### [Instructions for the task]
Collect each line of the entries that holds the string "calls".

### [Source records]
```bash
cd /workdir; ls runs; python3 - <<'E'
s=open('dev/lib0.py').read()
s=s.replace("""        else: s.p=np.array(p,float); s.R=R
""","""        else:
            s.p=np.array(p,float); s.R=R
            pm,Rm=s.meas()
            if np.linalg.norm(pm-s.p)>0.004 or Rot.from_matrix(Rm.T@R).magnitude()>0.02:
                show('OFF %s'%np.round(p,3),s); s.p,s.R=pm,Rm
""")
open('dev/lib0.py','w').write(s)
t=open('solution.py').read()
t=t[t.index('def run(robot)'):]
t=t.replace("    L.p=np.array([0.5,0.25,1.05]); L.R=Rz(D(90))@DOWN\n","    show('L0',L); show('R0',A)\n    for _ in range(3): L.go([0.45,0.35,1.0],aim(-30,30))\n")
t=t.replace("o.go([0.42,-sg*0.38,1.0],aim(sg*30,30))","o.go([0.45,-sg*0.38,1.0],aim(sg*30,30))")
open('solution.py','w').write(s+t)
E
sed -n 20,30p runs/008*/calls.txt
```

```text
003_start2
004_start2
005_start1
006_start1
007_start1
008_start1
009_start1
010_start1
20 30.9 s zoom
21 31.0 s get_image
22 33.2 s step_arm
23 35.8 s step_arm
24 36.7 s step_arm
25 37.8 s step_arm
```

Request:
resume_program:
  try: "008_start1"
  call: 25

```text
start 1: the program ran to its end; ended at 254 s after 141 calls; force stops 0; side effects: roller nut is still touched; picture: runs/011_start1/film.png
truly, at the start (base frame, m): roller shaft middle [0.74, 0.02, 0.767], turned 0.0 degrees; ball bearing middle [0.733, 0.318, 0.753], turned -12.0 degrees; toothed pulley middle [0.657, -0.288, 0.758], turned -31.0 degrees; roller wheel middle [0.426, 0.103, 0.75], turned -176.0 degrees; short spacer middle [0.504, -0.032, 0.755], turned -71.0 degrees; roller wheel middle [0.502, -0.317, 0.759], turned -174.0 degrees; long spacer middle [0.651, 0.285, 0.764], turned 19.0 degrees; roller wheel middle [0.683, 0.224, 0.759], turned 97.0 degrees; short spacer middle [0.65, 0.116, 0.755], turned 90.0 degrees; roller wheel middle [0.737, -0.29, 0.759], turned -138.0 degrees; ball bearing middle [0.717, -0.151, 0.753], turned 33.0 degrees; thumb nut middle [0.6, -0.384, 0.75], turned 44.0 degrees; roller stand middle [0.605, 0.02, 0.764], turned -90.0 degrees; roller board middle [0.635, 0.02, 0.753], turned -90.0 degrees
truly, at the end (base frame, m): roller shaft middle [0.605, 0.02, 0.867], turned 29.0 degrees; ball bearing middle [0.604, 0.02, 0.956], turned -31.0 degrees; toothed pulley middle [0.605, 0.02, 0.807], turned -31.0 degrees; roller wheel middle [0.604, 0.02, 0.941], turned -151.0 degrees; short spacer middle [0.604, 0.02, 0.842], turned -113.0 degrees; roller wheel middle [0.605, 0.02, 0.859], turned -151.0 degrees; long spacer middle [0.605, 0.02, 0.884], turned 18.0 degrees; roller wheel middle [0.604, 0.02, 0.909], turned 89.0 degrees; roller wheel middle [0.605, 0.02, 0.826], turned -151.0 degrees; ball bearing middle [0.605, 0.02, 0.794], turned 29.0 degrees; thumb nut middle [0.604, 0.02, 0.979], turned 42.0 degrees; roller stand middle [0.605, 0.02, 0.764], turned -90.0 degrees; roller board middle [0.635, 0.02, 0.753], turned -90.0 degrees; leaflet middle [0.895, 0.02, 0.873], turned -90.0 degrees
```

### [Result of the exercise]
sed -n 20,30p runs/008*/calls.txt
start 1: the program ran to its end; ended at 254 s after 141 calls; force stops 0; side effects: roller nut is still touched; picture: runs/011_start1/film.png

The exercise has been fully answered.